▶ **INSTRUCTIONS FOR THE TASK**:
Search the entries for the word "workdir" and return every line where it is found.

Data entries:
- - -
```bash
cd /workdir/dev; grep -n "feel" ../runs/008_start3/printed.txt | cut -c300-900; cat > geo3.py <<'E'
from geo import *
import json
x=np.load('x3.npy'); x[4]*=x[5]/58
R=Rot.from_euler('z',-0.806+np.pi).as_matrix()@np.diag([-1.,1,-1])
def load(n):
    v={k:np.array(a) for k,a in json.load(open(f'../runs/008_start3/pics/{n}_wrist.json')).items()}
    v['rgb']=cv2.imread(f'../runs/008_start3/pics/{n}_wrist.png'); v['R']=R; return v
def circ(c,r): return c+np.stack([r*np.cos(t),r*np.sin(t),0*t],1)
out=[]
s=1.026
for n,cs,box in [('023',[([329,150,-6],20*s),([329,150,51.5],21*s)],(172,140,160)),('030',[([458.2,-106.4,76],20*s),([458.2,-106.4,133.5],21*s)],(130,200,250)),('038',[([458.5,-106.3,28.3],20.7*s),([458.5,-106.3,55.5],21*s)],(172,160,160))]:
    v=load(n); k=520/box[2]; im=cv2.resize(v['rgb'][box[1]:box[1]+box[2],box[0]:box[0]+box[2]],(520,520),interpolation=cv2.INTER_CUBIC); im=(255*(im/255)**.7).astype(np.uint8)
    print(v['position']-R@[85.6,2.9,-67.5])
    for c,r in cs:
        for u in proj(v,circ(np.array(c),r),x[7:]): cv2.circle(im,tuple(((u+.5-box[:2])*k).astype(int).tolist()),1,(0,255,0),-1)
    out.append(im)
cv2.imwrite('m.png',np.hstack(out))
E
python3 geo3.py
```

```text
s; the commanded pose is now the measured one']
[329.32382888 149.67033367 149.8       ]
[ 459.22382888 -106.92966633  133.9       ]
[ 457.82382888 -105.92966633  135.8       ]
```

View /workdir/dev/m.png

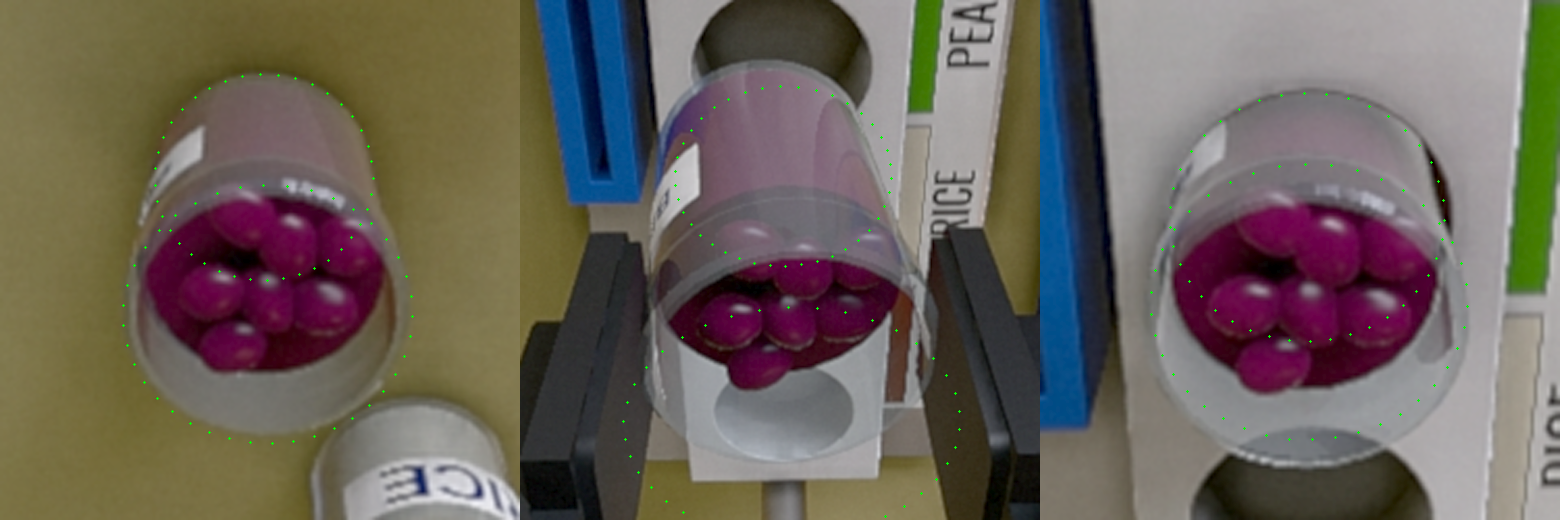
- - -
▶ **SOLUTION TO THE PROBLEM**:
cd /workdir/dev; grep -n "feel" ../runs/008_start3/printed.txt | cut -c300-900; cat > geo3.py <<'E'
View /workdir/dev/m.png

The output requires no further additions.